Organized by UNESCO and the Arab Regional Centre for World Heritage (ARCWH)*, the event will focus on the role of museums as conveyors of the shared history of sites and their duties with regard to heritage conservation. Separate sessions will also turn to the growing influence of museums on local communities and the specific challenges facing endangered World Heritage museums and sites.

The conference will concern itself both with museums exhibiting artefacts found in World Heritage sites, those dedicated to education about such sites and establishments that are themselves inscribed on the World Heritage List.

The role of World Heritage museums is evolving as they attract ever more visitors. Furthermore, their traditional function as places of study and conservation does not meet the need to highlight the “outstanding universal value” of World Heritage. Notable challenges facing these museums include, the need to modernize curatorial practices, the increasingly frequent call for collections to be displayed in travelling exhibitions, and the use of information and communication technologies in the preservation and presentation of artefacts, as well as the targeting of cultural heritage by violent extremists.

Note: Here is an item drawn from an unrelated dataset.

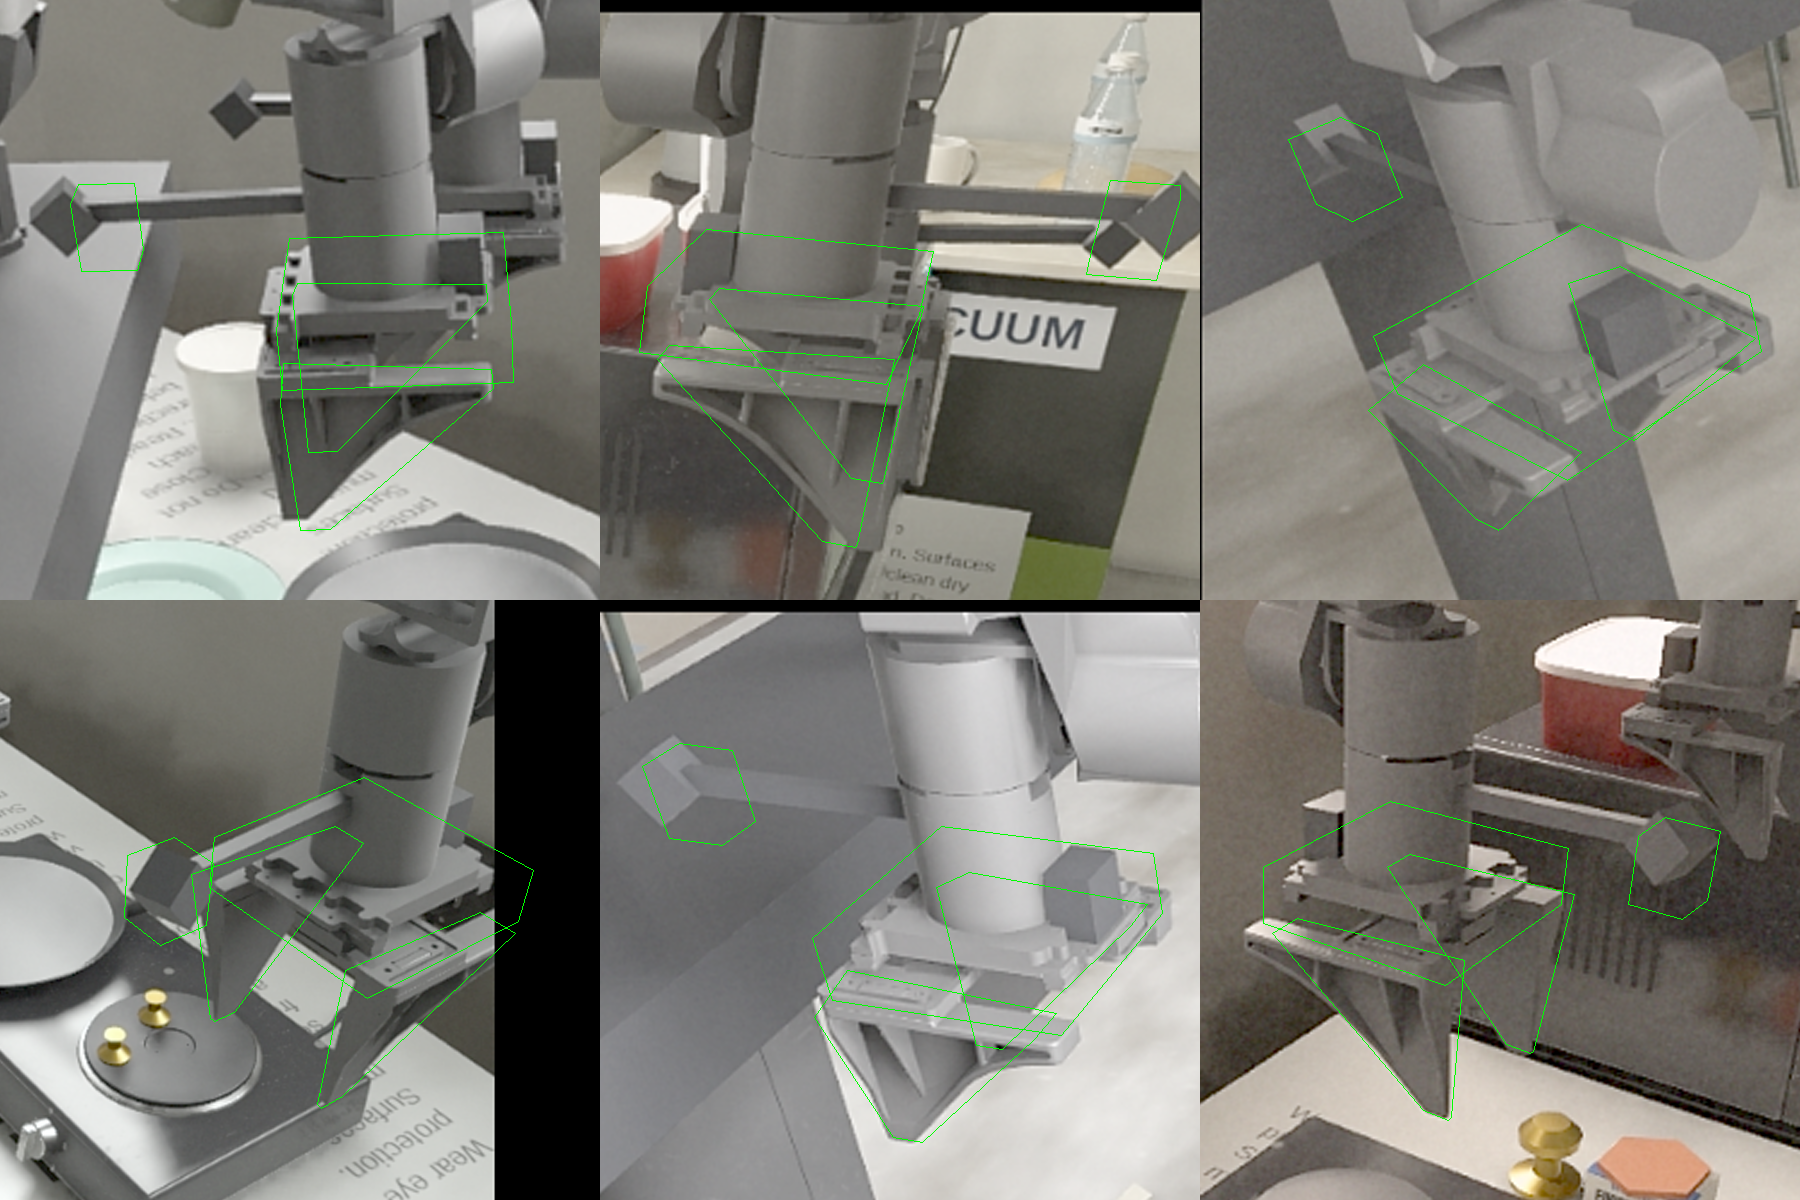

Maamoun Abdulkarim, Director of the Directorate General of Antiquities and Museums of Syria, will be among the international experts at the meeting, alongside Dimitrios Pandermalis, Curator of the new Acropolis Museum (Greece); Azedine Beschaouch of the Institut de France, Former Minister of Culture of Tunisia, Lilia Rivero, Head Curator, National Palace (Mexico) and others.

In November 2015, UNESCO adopted a Recommendation concerning the protection and promotion of museums and collections, their diversity and their role in society, 55 years after the adoption of the only legal text on the subject, adopted in 1960**. In this recommendation, the international community recognizes that museums today play a vital role for education, social cohesion and sustainable development.